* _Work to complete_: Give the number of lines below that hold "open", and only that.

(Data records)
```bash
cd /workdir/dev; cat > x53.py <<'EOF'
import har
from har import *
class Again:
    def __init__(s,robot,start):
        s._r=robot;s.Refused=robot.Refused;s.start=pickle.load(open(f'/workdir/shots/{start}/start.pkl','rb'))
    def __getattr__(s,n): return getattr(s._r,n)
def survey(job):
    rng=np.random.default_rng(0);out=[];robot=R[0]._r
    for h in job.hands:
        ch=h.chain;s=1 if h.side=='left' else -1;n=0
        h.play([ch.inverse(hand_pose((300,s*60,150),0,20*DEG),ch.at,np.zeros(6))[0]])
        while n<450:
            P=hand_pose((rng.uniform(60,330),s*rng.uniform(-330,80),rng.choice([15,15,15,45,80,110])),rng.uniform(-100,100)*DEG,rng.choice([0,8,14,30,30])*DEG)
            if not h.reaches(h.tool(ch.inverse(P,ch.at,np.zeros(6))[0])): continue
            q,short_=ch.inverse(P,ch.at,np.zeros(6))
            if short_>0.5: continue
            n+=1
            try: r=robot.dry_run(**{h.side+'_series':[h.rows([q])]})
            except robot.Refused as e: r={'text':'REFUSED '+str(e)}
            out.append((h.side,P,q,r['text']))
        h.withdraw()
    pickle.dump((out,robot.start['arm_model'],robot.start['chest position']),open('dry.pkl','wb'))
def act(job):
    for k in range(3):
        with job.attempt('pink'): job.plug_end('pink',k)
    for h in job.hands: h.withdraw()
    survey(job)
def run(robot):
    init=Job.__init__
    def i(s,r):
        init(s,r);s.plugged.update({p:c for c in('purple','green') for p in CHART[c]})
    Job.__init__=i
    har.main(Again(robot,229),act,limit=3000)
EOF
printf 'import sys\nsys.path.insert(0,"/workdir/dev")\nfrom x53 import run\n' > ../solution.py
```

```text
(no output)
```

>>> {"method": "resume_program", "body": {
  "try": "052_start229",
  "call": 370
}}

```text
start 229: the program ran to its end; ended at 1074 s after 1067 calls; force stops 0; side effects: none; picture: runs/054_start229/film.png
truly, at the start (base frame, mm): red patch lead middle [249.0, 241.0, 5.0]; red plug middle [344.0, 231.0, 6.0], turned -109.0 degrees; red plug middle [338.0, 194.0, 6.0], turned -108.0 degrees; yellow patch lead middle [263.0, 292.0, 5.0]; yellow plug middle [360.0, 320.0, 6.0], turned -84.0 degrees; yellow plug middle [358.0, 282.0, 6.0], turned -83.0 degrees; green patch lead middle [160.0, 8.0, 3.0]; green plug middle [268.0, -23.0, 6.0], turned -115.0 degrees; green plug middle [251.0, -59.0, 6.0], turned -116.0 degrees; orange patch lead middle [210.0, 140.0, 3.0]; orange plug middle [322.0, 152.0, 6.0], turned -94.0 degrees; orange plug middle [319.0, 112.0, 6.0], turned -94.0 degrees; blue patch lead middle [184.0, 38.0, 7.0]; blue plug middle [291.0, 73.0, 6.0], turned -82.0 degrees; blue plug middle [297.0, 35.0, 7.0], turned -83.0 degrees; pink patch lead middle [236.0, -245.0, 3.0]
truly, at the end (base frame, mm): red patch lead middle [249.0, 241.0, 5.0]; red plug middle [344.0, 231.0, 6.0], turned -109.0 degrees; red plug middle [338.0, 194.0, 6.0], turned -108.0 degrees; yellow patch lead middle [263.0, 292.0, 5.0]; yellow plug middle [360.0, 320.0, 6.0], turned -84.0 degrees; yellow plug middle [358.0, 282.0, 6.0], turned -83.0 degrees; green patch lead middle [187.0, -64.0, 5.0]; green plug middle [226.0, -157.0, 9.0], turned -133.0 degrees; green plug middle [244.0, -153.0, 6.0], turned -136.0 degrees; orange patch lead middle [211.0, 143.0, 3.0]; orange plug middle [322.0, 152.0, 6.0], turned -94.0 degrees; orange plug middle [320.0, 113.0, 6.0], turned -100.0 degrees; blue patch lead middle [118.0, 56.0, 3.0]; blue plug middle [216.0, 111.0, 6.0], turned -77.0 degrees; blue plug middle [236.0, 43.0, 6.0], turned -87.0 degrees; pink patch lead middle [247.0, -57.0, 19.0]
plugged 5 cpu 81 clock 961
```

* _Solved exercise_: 2